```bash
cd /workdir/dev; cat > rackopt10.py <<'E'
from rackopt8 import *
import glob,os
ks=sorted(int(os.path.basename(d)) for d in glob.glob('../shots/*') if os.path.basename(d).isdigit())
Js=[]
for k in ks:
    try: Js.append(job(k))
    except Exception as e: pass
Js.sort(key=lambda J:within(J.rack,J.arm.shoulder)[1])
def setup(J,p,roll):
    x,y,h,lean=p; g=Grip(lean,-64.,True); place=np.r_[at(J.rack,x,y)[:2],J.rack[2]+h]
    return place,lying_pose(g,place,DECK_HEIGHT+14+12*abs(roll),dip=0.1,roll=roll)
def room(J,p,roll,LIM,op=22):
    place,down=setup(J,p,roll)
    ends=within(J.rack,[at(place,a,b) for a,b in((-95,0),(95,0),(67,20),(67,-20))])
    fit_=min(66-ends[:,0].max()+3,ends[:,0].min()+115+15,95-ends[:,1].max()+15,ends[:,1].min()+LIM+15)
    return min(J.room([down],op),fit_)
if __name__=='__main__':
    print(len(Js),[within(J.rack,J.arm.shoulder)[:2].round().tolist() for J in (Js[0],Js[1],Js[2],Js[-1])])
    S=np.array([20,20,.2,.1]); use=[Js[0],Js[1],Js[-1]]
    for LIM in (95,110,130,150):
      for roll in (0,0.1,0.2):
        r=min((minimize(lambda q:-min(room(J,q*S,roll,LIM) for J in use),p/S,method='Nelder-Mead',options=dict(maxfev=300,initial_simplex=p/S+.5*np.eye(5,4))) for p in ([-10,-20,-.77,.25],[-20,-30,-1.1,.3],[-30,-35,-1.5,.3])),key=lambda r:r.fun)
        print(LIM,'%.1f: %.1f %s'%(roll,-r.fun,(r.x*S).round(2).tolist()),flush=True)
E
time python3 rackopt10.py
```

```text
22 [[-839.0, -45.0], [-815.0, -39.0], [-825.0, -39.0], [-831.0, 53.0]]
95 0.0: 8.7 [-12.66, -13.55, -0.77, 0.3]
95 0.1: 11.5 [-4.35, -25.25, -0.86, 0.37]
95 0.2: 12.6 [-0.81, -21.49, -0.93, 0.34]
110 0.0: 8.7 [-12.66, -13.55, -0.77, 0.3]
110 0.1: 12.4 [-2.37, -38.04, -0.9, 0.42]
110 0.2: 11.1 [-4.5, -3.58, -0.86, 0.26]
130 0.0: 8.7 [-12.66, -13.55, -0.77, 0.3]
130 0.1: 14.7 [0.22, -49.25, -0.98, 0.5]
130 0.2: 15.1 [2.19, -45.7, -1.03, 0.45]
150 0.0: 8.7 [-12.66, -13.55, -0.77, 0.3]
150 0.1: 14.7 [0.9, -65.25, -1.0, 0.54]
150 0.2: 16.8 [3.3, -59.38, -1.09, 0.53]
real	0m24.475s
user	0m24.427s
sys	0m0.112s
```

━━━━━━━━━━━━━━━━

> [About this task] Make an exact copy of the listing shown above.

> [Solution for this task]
```bash
cd /workdir/dev; cat > rackopt10.py <<'E'
from rackopt8 import *
import glob,os
ks=sorted(int(os.path.basename(d)) for d in glob.glob('../shots/*') if os.path.basename(d).isdigit())
Js=[]
for k in ks:
    try: Js.append(job(k))
    except Exception as e: pass
Js.sort(key=lambda J:within(J.rack,J.arm.shoulder)[1])
def setup(J,p,roll):
    x,y,h,lean=p; g=Grip(lean,-64.,True); place=np.r_[at(J.rack,x,y)[:2],J.rack[2]+h]
    return place,lying_pose(g,place,DECK_HEIGHT+14+12*abs(roll),dip=0.1,roll=roll)
def room(J,p,roll,LIM,op=22):
    place,down=setup(J,p,roll)
    ends=within(J.rack,[at(place,a,b) for a,b in((-95,0),(95,0),(67,20),(67,-20))])
    fit_=min(66-ends[:,0].max()+3,ends[:,0].min()+115+15,95-ends[:,1].max()+15,ends[:,1].min()+LIM+15)
    return min(J.room([down],op),fit_)
if __name__=='__main__':
    print(len(Js),[within(J.rack,J.arm.shoulder)[:2].round().tolist() for J in (Js[0],Js[1],Js[2],Js[-1])])
    S=np.array([20,20,.2,.1]); use=[Js[0],Js[1],Js[-1]]
    for LIM in (95,110,130,150):
      for roll in (0,0.1,0.2):
        r=min((minimize(lambda q:-min(room(J,q*S,roll,LIM) for J in use),p/S,method='Nelder-Mead',options=dict(maxfev=300,initial_simplex=p/S+.5*np.eye(5,4))) for p in ([-10,-20,-.77,.25],[-20,-30,-1.1,.3],[-30,-35,-1.5,.3])),key=lambda r:r.fun)
        print(LIM,'%.1f: %.1f %s'%(roll,-r.fun,(r.x*S).round(2).tolist()),flush=True)
E
time python3 rackopt10.py
```

```text
22 [[-839.0, -45.0], [-815.0, -39.0], [-825.0, -39.0], [-831.0, 53.0]]
95 0.0: 8.7 [-12.66, -13.55, -0.77, 0.3]
95 0.1: 11.5 [-4.35, -25.25, -0.86, 0.37]
95 0.2: 12.6 [-0.81, -21.49, -0.93, 0.34]
110 0.0: 8.7 [-12.66, -13.55, -0.77, 0.3]
110 0.1: 12.4 [-2.37, -38.04, -0.9, 0.42]
110 0.2: 11.1 [-4.5, -3.58, -0.86, 0.26]
130 0.0: 8.7 [-12.66, -13.55, -0.77, 0.3]
130 0.1: 14.7 [0.22, -49.25, -0.98, 0.5]
130 0.2: 15.1 [2.19, -45.7, -1.03, 0.45]
150 0.0: 8.7 [-12.66, -13.55, -0.77, 0.3]
150 0.1: 14.7 [0.9, -65.25, -1.0, 0.54]
150 0.2: 16.8 [3.3, -59.38, -1.09, 0.53]
real	0m24.475s
user	0m24.427s
sys	0m0.112s
```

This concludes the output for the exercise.